Of this class of fun Chesterton is an easy master. It makes him a fearsome controversialist on the platform or in his favourite lists, the columns of a newspaper. But he uses his strength a little tyrannously. He is an adept at begging the question. The lost art called ignoratio elenchi has been privately rediscovered by him, to the surprise of many excellent and honest debaters, who have never succeeded in scoring the most obvious points in the face of Chesterton's power of emitting a string of epigrams and pretending it is a chain of argument. The case, in whatever form it is put, is always fresh and vigorous. Another epigrammatist, Oscar Wilde, in comparison with him may be said to have used the midnight oil so liberally in the preparation of his witticisms, that one might almost detect the fishy odour. But as with his prose so with his verses; Chesterton's productions are so fresh that they seem to spring from his vitality rather than his intellect. They are generally a trifle ragged and unpolished as if, like all their author's productions, they were strangers to revision. And vitality demands boisterous movement, more even than coherence. Sometimes the boisterousness is apparently unsupported by the sense of the words.
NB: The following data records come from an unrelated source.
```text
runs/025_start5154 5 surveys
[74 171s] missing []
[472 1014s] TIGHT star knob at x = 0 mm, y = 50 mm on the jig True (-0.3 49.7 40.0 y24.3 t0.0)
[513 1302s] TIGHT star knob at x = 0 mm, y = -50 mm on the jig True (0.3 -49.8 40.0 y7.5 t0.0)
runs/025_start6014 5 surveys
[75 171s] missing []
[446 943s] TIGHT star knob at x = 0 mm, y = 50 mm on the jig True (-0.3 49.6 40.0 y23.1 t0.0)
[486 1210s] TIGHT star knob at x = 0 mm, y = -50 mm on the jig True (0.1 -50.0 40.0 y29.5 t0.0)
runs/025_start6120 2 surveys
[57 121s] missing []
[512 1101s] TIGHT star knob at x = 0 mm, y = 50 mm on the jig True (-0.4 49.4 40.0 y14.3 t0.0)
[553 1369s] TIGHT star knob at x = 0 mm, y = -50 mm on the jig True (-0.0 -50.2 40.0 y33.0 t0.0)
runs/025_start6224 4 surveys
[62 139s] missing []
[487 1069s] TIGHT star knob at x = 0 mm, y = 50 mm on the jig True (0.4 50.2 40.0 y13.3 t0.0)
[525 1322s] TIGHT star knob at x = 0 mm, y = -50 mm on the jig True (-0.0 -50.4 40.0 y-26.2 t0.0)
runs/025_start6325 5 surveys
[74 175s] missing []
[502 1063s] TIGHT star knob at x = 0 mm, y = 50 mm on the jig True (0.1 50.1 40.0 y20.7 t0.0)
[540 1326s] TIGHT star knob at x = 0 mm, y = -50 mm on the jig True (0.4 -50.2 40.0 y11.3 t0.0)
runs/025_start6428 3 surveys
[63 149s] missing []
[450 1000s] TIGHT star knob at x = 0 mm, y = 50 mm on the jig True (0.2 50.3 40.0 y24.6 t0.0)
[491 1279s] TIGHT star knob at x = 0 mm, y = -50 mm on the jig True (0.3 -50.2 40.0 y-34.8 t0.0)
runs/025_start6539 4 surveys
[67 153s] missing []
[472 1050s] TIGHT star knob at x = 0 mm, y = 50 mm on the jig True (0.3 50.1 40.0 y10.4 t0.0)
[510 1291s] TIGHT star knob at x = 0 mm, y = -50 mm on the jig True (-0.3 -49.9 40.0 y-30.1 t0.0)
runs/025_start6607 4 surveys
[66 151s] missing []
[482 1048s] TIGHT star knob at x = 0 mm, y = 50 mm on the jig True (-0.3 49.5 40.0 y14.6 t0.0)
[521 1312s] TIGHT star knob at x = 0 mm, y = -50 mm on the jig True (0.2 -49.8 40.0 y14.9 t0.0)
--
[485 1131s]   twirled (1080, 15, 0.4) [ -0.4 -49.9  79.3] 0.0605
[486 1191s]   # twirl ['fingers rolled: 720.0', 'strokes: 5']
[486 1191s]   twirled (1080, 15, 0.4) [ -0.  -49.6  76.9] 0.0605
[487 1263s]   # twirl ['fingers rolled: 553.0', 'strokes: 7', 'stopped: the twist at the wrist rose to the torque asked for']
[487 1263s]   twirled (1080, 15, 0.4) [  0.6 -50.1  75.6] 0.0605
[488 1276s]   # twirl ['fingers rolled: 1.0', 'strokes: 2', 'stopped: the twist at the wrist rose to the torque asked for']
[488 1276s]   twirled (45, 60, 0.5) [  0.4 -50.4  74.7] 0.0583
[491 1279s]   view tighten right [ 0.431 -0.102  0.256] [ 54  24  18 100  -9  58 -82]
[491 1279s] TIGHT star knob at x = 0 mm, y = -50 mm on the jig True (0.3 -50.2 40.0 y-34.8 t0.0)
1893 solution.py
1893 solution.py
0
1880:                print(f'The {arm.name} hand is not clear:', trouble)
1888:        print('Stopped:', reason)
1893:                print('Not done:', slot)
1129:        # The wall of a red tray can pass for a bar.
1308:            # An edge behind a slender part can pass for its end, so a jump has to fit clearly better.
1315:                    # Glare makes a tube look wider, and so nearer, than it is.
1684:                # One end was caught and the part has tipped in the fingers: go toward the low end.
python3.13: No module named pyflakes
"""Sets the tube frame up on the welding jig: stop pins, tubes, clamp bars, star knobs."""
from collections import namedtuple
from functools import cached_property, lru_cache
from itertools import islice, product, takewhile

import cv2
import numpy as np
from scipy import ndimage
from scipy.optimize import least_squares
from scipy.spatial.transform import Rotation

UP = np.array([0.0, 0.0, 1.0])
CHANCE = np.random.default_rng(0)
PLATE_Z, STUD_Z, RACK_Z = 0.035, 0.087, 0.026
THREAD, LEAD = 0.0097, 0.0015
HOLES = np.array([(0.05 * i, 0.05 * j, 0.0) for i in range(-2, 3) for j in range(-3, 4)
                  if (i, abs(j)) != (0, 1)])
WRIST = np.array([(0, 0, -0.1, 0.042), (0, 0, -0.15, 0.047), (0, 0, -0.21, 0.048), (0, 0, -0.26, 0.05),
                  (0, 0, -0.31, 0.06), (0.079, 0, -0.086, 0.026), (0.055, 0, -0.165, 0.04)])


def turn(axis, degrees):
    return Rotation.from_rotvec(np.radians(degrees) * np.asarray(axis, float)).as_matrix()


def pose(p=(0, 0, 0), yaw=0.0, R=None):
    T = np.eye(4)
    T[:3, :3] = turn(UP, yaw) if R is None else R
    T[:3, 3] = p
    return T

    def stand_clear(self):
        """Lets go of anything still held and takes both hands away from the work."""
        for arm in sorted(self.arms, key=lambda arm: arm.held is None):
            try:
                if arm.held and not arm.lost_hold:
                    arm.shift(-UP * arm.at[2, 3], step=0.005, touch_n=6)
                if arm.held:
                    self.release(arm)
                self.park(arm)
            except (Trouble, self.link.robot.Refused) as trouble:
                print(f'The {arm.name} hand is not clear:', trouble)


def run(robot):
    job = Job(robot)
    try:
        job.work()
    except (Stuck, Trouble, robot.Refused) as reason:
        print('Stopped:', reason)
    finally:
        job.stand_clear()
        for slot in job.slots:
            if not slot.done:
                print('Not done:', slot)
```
So you have gained the golden crowns and grasped the golden weather,
The kingdoms and the hemispheres that all men buy and sell,
But I will lash the leaping drum and swing the flaring feather,
For the light of seven heavens that are lost to me like hell.
Here the stanza actually goes with such a swing that the reader will in all probability not notice that the lines have no particular meaning.
On the other hand, Chesterton's poetry has exuberant moments of sheer delight. In one of his essays he is lamenting the songlessness of modern life and suggests one or two chanties. Here they are:
Chorus of Bank Clerks:
Up, my lads, and lift the ledgers, sleep and ease are o'er.
Hear the Stars of Morning shouting: "Two and Two are Four."
Though the creeds and realms are reeling, though the sophists roar,
Though we weep and pawn our watches, Two and Two are Four.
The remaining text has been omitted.